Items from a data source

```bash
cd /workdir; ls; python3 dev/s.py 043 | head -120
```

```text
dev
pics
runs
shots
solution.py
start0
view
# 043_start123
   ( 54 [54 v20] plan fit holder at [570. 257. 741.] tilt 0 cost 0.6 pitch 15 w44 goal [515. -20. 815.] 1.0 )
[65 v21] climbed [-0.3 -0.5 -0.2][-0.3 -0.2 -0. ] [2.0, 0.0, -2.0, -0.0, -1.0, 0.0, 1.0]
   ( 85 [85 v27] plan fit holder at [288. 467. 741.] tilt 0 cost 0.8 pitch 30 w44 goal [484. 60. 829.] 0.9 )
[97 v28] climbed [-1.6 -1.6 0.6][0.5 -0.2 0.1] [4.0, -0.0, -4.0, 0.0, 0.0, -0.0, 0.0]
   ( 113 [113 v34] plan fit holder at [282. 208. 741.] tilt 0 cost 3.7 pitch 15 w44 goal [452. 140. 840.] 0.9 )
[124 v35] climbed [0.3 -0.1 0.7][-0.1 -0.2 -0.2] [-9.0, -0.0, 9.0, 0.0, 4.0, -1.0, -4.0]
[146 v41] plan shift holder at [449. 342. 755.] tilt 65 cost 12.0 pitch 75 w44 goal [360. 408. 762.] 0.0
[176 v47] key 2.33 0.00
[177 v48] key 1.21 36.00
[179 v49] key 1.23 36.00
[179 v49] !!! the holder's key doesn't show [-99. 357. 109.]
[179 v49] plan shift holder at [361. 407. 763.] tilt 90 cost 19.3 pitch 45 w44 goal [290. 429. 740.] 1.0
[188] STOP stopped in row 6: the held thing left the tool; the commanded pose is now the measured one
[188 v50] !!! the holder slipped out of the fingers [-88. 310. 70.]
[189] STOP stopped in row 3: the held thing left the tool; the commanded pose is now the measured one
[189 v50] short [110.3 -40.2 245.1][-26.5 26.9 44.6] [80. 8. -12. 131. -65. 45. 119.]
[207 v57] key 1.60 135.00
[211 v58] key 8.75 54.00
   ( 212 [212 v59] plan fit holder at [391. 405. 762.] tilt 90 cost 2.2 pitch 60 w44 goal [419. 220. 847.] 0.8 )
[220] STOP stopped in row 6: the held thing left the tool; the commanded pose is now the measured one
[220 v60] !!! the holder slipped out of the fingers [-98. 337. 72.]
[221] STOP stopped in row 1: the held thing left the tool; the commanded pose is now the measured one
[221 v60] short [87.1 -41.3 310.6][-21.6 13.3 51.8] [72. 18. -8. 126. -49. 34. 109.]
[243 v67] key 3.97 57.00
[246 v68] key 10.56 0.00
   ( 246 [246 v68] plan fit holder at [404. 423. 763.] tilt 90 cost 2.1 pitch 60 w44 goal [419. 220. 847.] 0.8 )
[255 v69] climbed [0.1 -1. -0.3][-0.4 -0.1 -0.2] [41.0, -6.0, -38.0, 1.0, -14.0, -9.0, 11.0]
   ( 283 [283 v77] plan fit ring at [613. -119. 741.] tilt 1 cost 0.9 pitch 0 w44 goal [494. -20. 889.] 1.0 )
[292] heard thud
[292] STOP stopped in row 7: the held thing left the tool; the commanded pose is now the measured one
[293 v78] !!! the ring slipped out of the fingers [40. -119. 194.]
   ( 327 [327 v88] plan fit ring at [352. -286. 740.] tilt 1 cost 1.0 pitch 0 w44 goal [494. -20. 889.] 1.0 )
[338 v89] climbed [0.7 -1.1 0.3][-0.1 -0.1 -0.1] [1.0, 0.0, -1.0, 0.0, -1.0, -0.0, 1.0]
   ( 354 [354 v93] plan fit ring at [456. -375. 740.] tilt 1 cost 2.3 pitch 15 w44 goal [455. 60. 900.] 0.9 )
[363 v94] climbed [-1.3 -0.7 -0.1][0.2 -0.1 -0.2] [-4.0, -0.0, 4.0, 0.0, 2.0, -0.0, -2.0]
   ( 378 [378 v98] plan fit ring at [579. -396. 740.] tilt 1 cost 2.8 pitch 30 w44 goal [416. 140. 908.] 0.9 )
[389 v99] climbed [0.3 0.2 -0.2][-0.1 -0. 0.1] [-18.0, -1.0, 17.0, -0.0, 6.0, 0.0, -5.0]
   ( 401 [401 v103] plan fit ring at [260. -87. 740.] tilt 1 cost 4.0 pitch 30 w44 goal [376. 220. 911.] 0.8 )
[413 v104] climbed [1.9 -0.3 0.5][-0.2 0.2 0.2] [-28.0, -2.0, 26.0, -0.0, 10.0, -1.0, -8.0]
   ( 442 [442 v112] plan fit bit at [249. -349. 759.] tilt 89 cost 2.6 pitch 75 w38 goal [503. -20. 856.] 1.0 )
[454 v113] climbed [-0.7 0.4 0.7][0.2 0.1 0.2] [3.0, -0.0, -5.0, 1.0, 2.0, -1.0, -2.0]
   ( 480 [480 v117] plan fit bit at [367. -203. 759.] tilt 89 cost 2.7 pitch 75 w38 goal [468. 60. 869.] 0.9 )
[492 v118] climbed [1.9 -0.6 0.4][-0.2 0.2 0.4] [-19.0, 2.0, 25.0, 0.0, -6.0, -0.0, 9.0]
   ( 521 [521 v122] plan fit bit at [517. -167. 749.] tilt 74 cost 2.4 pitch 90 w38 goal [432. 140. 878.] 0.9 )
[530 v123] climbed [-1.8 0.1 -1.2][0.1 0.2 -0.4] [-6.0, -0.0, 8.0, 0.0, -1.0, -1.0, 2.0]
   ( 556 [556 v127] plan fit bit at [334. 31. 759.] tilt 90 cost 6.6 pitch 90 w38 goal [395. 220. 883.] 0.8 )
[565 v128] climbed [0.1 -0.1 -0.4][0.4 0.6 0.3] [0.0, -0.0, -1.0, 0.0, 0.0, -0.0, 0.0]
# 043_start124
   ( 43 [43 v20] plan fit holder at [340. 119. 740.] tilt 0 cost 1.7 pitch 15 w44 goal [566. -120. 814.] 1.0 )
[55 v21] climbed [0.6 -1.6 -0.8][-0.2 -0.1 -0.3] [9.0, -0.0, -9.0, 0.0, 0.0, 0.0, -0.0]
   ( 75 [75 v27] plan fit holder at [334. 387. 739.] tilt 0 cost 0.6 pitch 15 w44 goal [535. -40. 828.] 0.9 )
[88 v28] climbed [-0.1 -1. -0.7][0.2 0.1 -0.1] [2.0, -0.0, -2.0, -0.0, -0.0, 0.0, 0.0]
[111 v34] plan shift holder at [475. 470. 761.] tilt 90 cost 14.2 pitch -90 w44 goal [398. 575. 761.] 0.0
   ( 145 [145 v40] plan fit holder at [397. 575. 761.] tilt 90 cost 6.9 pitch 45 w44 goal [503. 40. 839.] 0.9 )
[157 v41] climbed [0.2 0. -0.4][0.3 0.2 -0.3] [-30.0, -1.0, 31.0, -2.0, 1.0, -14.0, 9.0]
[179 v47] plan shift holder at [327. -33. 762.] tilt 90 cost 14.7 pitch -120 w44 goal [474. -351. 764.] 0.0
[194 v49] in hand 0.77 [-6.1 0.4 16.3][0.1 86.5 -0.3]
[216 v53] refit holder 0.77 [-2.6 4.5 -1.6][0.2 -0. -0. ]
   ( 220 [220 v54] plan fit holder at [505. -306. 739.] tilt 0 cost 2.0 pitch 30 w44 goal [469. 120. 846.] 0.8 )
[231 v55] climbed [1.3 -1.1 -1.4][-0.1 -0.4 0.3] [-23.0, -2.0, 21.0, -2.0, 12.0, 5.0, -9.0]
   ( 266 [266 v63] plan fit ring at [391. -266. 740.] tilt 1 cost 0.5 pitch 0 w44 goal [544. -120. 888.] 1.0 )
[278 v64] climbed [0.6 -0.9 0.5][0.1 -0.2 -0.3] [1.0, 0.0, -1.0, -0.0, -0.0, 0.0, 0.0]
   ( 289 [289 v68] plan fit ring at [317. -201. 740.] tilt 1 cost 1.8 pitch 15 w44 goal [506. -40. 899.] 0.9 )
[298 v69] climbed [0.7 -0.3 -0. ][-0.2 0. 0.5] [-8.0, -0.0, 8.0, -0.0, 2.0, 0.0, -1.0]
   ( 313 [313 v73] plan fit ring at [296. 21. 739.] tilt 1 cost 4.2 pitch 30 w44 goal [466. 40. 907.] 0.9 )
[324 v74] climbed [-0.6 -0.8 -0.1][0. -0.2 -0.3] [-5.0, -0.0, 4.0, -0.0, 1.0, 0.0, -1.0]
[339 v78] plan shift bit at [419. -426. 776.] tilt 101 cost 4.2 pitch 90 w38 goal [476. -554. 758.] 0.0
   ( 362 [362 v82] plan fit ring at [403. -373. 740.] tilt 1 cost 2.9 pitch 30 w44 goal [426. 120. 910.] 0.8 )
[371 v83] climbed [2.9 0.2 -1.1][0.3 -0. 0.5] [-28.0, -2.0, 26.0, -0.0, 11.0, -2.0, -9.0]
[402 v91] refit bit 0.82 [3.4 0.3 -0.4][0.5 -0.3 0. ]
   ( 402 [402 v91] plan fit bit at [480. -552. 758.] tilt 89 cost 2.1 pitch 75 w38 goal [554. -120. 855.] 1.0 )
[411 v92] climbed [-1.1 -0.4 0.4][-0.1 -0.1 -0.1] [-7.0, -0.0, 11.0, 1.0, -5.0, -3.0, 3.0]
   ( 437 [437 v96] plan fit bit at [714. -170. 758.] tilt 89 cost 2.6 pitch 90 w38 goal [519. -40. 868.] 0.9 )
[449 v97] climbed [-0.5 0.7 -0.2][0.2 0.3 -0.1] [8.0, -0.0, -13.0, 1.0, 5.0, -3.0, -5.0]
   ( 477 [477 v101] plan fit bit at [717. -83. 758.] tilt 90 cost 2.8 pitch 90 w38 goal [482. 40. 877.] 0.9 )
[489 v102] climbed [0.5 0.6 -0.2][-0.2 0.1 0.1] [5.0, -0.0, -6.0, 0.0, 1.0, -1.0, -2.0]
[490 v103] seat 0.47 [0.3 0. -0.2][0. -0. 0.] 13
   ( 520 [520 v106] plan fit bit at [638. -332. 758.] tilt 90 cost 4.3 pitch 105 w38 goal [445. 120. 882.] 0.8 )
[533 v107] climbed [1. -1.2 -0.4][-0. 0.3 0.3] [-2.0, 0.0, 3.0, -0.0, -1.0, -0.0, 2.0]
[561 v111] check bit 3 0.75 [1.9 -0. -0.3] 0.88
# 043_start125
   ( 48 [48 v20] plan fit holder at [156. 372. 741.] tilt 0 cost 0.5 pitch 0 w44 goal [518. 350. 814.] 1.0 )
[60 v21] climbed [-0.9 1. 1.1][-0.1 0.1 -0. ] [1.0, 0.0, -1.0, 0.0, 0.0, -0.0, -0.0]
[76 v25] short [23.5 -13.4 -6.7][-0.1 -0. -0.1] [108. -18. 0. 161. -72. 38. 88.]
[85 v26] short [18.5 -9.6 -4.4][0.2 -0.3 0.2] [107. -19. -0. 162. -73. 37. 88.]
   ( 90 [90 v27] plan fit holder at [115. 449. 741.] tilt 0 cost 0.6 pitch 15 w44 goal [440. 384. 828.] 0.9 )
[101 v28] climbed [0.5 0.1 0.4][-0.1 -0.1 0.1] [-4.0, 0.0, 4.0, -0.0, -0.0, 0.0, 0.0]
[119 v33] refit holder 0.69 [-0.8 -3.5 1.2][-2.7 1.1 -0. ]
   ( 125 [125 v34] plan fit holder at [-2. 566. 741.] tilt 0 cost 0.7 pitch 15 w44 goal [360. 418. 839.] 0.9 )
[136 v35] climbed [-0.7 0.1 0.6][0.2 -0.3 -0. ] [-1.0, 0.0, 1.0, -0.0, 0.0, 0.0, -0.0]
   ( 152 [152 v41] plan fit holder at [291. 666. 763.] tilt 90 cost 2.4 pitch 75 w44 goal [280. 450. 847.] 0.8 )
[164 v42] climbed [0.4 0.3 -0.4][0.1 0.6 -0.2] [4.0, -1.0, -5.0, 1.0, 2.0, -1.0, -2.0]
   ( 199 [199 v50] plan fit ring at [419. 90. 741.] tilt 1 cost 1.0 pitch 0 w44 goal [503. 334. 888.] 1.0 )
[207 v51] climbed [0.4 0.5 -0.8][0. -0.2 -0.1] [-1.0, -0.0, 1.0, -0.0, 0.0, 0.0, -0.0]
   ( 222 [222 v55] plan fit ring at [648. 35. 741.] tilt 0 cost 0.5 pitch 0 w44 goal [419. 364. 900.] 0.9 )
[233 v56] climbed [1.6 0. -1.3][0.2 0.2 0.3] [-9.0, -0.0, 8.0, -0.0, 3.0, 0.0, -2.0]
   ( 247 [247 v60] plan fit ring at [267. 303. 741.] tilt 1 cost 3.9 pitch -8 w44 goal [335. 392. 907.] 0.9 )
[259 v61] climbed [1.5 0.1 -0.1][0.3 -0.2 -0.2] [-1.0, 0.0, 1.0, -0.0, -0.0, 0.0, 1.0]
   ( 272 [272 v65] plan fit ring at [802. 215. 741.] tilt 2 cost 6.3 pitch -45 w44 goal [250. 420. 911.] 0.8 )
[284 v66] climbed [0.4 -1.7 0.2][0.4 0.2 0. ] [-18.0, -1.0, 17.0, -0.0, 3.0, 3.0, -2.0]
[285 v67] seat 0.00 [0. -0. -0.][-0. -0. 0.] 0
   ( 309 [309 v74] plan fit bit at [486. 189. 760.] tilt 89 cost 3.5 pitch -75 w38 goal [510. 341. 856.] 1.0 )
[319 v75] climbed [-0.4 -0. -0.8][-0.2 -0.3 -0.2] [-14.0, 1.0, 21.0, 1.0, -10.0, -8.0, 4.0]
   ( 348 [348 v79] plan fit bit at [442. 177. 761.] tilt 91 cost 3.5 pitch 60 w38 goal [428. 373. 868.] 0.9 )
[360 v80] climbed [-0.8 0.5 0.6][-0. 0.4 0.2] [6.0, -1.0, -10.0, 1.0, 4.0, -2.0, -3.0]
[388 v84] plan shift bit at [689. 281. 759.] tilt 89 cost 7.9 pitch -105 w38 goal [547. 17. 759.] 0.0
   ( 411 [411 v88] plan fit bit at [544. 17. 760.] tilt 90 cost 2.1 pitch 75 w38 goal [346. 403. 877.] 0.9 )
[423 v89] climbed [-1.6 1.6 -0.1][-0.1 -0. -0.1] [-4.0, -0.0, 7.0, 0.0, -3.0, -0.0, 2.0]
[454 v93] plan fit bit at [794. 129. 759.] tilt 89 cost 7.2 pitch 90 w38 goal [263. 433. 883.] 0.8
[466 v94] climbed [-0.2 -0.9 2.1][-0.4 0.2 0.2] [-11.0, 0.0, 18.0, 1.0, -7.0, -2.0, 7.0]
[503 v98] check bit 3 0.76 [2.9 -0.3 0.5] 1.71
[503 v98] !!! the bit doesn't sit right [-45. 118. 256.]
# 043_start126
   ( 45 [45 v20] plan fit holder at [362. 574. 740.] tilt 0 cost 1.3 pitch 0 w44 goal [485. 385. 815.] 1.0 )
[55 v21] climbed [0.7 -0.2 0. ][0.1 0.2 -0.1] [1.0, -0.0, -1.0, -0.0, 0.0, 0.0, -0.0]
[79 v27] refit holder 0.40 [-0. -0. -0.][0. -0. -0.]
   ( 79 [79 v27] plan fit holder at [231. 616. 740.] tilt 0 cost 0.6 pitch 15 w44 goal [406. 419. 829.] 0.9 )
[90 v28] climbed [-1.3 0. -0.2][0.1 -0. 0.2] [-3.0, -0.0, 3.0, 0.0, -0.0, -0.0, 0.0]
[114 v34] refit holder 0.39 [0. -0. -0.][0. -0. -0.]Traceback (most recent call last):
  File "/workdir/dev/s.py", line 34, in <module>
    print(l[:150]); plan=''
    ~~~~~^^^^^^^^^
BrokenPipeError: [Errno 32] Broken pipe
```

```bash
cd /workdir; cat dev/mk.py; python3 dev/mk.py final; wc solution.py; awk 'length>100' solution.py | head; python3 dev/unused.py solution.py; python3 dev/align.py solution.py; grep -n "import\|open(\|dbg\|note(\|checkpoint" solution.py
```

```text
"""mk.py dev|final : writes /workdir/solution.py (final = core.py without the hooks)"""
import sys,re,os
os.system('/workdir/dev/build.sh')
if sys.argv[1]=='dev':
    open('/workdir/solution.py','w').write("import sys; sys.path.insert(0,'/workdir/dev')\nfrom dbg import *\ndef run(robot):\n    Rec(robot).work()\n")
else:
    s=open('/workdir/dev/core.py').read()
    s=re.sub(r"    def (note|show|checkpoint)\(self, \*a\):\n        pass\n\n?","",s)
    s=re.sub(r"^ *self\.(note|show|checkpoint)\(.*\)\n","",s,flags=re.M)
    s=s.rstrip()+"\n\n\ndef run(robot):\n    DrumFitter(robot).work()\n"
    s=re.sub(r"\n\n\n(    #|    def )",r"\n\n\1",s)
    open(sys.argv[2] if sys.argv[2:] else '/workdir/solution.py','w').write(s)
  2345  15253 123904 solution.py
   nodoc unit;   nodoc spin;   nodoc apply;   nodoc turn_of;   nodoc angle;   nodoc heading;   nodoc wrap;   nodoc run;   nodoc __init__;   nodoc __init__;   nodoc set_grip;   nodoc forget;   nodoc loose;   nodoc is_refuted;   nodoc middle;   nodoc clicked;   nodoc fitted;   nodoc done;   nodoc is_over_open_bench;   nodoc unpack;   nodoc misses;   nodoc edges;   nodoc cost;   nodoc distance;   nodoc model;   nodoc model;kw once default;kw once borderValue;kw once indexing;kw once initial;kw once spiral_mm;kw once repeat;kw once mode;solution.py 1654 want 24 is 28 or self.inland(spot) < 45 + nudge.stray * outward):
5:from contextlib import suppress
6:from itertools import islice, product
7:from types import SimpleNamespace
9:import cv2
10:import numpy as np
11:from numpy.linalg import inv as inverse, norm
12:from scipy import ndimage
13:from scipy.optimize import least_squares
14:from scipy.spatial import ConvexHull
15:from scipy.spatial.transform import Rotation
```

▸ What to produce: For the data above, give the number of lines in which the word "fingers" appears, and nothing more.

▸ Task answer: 3